Genau darauf hat sich Margarete Kronenberg in ihrem Krefelder Floristikgeschäft "Blumen Kronenberg" spezialisiert. "Wir bieten keinen Standard", sagt sie. Stattdessen versuche man, so gut wie jeden Kundenwunsch umzusetzen. Bei der Beerdigung eines Anglers wurde ein Anglerhut mit in die Sargdekoration eingearbeitet, bei einem Jäger musste ein Hirschgeweih berücksichtigt werden und bei einem Eisenbahn-Freund wurden Rollrasen und eine H0-Schiene samt Lok auf dem Sarg verlegt. Sie bediene Nischen, sagt die 59-Jährige, und biete gute Floristik, "mit Herzblut gestaltet". Deshalb sieht sie die Discounter auch nicht als Konkurrenz. Aber sie sagt auch: "An Blumen spart man zuerst. Das sind Luxusartikel." Und Filialist Hanke betont, dass Ereignisse wie Valentinstag, Muttertag oder die Feiertage immer wichtiger werden fürs Überleben.

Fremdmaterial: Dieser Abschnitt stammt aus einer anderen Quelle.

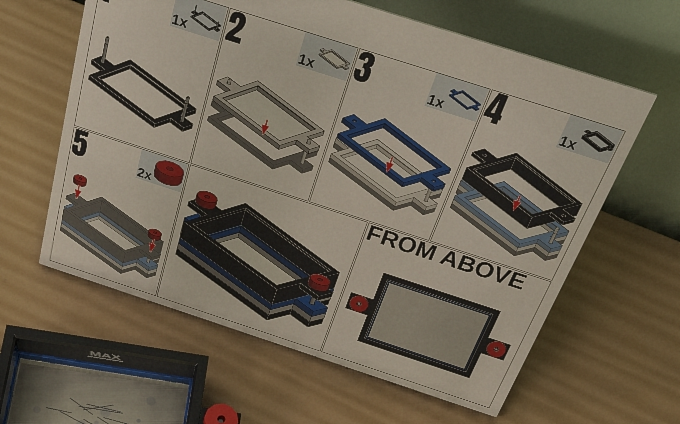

Für Frank Teuber vom Blumenbüro Holland haben sowohl die Fachgeschäfte als auch die Discounter ihre Berechtigung, weil sie unterschiedliche Bedürfnisse befriedigen. Das Blumenbüro ist eine niederländische Stiftung, die das Produkt Blume im Bewusstsein des Verbrauchers verankern will. Blumenläden sollten sich laut Teuber als ideenreiches, kreatives Fachgeschäft positionieren und Einkaufserlebnisse versprechen. "Gerade im Schenkbereich ist Inspiration, Beratung und das Sicherheitsgefühl bei der Kaufentscheidung wichtig", sagt der Experte. Und das seien eben Aspekte, mit denen ein Blumenfachgeschäft punkten könne. Im Systemhandel fehle dagegen häufig eine fundierte Beratung.

Doch dieses Problem kommt möglicherweise auch auf die Fachgeschäfte zu. "Wir wünschen uns tatsächlich mehr Nachwuchs", sagt Fink. Kaum noch jemand würde sich für eine Ausbildung zum Floristen interessieren. Ein Grund ihrer Meinung nach: "Der Beruf wird oft unterschätzt. Dabei haben sich einfach falsche Bilder in den Köpfen festgesetzt - es geht um wesentlich mehr als nur darum, Blumen zu binden."

Das sieht auch Margarete Kronenberg so. Der Beruf des Floristen sei vielseitig und fordernd, schon allein deshalb, weil Blumenläden an sieben Tagen geöffnet haben. Reich würde man damit aber nicht. Ihre Angestellten sind alle über 50, junge Floristen finden sich nicht. Auch nach einem Nachfolger hält Kronenberg bisher vergeblich Ausschau. Ihre Tochter hat längst abgewunken. "Ich bin zwar zuversichtlich, dass mein Laden mich bis zur Rente ernährt", sagt Kronenberg. "Ob er aber darüber hinaus existieren wird, ist sehr fraglich."